My cell phone buzzed. I was expecting it to be Carter; it wasn’t. My Caller I.D. read, “Swamp Bar.”

“Hello?”

“This is Nickel, down at the Swamp Bar,” came the reply.

“Nickel, what can I do for you?”

“That wide-load Brit and his snotty sister are down here again,” he said. “He’s been drinking a lot and he’s rambling loudly. I’m worried he’s going to bend some noses out of joint again. I thought you should know.”

“Oh, my goodness. Is Owen there?” I asked.

“No, thank god for small favors.”

“Thanks, Nickel, I’m on my way.”

Twenty-three minutes later I walked through the door of the Swamp Bar and spotted Victor immediately. I was getting looks as I walked in, but not in a flattering way. The women looked at me as though I were a lost cat. My hair was uncombed; I was in sweat pants with a t-shirt. It was only when I saw a few of the men staring at me that I realized I had also forgotten my bra. The chill of my car air conditioner had made that abundantly clear to anyone looking in my direction. Of all places to make that mistake, I thought.

Again, there were people gathered around Victor—almost all women. This time no one seemed to be laughing. Instead, they were were staring silently at Victor, as though he was getting ready to perform a magic trick. As I approached, I heard Victor speaking. He looked as though he was barely able to stand. His speech was slurred. Was he . . . reciting poetry?

“Lo! where the Moon along the sky

Sails with her happy destiny;

Oft is she hid from mortal eye

Or dimly seen,

But when the clouds asunder fly

How bright her mien!”

For the moment, anyway, no one looked as though they were ready to knock him to the ground and pounce on him—that was the good news. I nudged one of the ladies who had been quietly listening to him. She was in a trance-like state. I couldn’t tell if she was just drunk or actually mesmerized.

“How long has he been doing this?” I whispered.

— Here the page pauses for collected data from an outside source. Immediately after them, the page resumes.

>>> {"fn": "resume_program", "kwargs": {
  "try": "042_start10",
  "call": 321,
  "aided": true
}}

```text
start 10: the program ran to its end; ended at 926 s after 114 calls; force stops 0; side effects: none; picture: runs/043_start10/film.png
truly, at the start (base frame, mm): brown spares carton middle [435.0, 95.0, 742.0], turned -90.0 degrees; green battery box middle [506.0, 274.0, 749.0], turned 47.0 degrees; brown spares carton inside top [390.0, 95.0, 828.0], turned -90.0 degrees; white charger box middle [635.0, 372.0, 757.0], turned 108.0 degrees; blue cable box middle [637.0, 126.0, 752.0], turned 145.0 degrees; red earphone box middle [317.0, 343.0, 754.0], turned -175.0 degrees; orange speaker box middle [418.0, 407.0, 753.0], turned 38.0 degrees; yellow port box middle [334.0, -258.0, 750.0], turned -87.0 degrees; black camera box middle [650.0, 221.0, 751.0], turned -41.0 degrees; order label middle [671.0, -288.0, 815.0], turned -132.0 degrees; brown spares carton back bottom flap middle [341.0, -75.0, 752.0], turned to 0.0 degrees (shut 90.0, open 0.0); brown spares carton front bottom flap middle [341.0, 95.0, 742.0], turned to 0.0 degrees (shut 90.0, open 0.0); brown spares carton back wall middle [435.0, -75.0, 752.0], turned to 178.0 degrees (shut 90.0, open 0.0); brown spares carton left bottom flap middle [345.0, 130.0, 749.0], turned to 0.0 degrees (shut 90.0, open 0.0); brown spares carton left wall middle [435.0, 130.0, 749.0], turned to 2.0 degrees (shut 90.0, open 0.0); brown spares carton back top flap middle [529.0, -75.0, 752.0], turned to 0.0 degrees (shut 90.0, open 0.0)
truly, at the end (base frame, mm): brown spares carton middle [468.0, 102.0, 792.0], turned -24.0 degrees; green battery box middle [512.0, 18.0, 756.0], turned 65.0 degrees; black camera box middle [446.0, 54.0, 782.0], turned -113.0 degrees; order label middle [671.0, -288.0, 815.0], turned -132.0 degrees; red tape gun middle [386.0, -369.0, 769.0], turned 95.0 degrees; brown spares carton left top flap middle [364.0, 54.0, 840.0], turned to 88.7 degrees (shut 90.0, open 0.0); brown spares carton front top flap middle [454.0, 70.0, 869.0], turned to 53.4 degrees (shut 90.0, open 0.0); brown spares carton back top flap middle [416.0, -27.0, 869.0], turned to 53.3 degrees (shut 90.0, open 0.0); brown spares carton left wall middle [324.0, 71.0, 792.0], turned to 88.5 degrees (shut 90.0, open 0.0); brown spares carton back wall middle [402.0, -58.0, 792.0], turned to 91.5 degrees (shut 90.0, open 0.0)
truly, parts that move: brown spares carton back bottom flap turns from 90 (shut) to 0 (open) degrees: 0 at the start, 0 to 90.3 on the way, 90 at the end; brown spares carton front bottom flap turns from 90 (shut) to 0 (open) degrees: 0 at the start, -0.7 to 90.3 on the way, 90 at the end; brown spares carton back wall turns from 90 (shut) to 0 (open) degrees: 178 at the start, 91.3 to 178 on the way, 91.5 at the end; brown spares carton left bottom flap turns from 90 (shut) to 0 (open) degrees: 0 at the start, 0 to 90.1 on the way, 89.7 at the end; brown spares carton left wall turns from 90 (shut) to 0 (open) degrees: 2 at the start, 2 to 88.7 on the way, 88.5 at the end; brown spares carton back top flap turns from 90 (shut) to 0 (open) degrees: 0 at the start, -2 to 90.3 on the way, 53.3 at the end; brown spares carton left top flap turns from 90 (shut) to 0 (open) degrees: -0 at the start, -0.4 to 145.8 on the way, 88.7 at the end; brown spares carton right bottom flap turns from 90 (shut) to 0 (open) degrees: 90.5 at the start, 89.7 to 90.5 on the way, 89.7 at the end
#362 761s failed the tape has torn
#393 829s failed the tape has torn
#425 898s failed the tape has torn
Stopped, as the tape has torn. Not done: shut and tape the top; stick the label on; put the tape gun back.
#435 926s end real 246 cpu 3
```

“Over half an hour, I guess,” she said.

“Are you finding it . . . interesting?” I asked.

She shrugged, “It beats hearing my boyfriend bitch about the New Orleans Saints’ defense.”

I nodded.

Victor continued, louder than before.

“Far different we—a forward race,

Thousands though rich in fortune’s grace

With cherished sullenness of pace

Their way pursue,

Ingrates who wear a smileless face

The whole year through.”

I spotted Bessie and made my way to her. She stood leaning against the bar, about seven feet away from Victor, arms folded, looking bored to tears. She spotted my approach and offered a small wave.

“I take it Victor couldn’t sleep,” I observed.

She nodded, “I see your power of observation is finely honed this evening.”

“What is he doing?” I asked.

“He’s reciting the poetry of William Wordsworth,” she said.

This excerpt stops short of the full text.